The City Council had voted unanimously to zone the previously unclassified 100-foot-wide strip as open space to limit potential development by Santa Fe. The open-space classification allows trains to travel on the property, but limits other uses to private and public recreation, city officials said. In an advisory ballot proposition in April, 1984, voters overwhelmingly supported purchase of the land by the city, although no purchase is planned.

Benjamin Salvaty, the attorney who handled the suit for Santa Fe, was out of town Wednesday and could not be reached for comment, a Santa Fe spokeswoman said.

R. Bruce Tepper, Jr., an attorney representing Hermosa Beach in the case, said the suit was dismissed without conditions.

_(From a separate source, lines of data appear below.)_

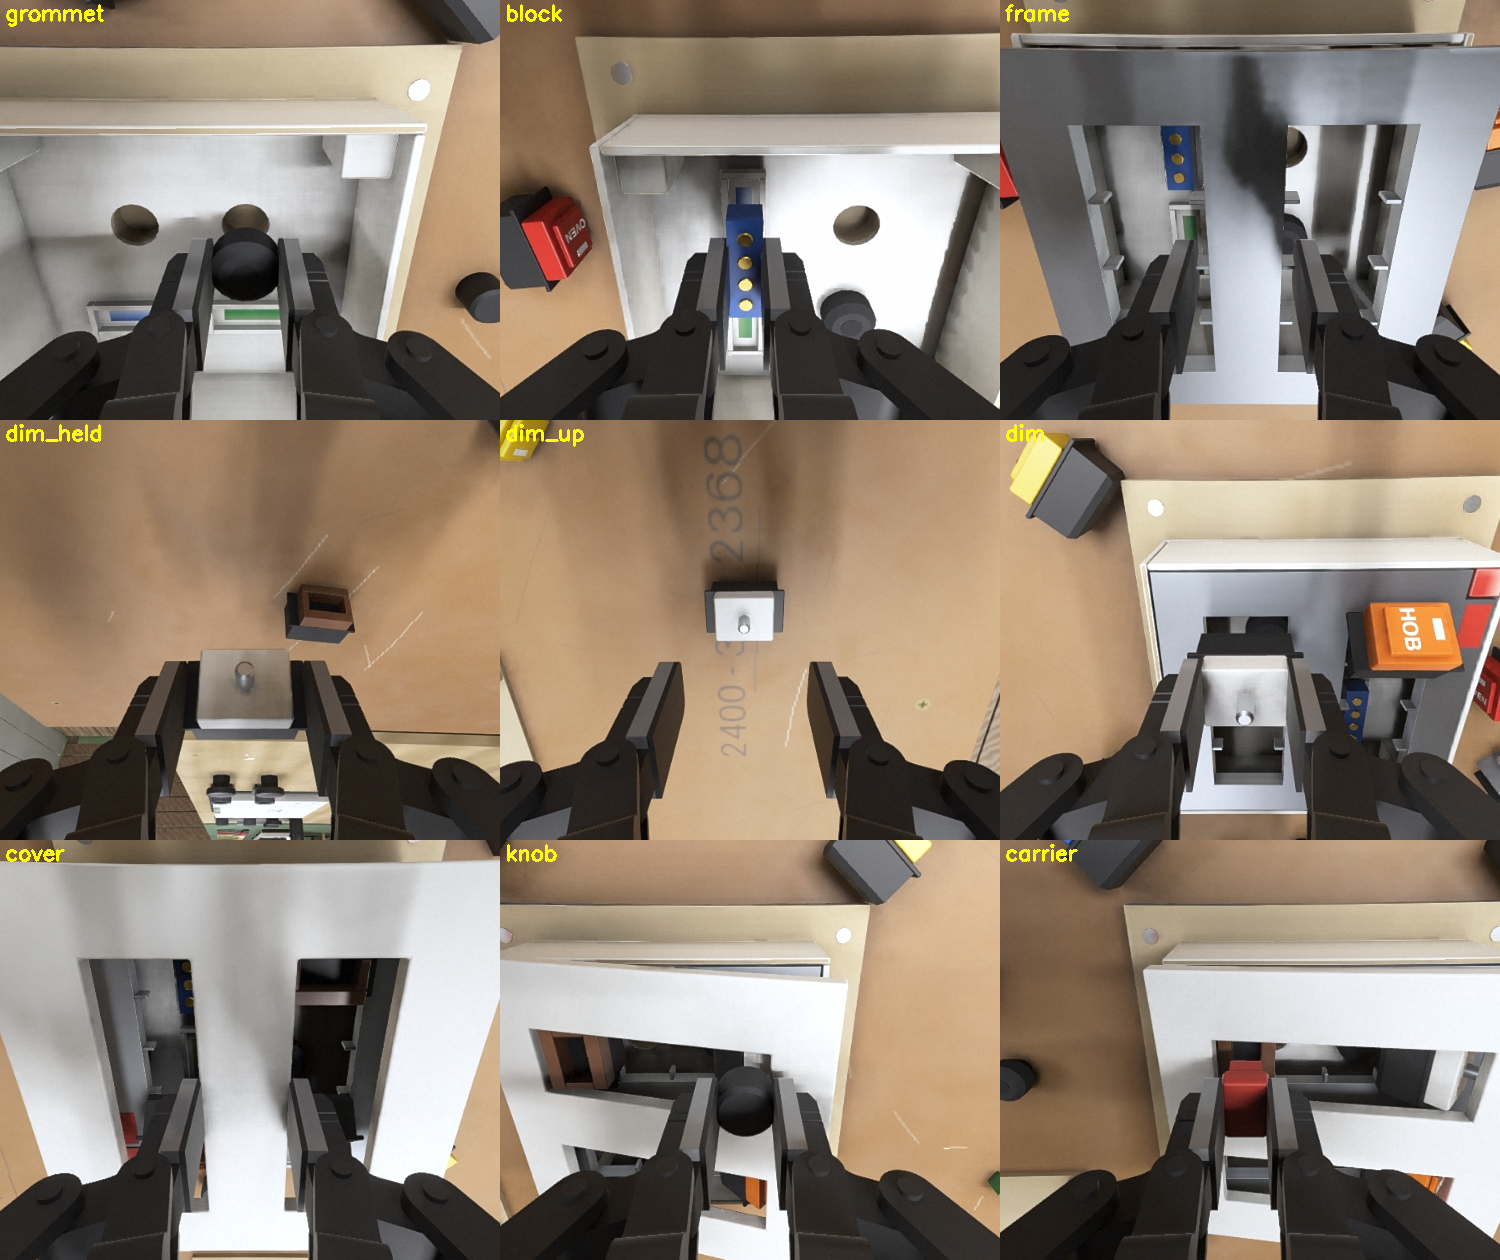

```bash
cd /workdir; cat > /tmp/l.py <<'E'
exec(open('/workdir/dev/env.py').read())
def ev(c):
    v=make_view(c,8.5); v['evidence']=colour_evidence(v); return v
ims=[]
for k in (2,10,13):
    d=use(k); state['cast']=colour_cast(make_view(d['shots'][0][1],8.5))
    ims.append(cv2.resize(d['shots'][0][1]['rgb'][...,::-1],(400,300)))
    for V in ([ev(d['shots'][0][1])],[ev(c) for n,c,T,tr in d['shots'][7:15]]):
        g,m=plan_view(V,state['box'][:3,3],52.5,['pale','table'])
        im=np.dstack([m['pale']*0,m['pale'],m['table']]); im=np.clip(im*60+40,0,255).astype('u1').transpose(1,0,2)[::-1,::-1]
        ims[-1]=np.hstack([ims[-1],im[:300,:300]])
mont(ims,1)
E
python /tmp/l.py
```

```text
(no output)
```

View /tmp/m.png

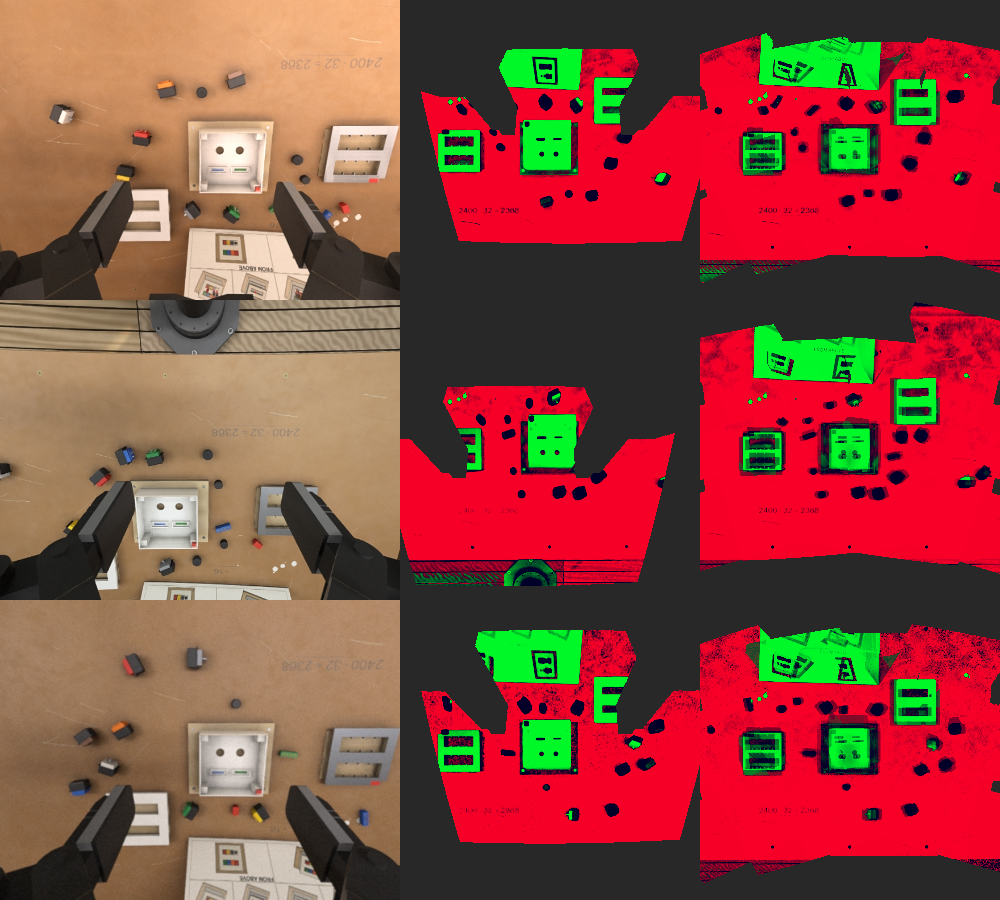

Tepper and several city officials speculated that Santa Fe dropped the matter in light of various federal and Supreme Court decisions involving open-space issues and appeals of local zoning laws.

In one case, the Supreme Court ruled that property owners must pursue all local avenues of appeal--formally request zoning changes, file subdivision maps, request waivers from the zoning law, for example--before going to court. City officials said Santa Fe has not taken those steps in Hermosa Beach but could still do so--and sue again if the city sticks to its position.

Mayor Jack Wood, one of three incumbent council members who voted for the open-space ordinance in 1982, welcomed the dismissal but bemoaned the legal expenses the city incurred while preparing for the case. City Manager Gregory T. Meyer said the city spent more than $100,000 on the suit.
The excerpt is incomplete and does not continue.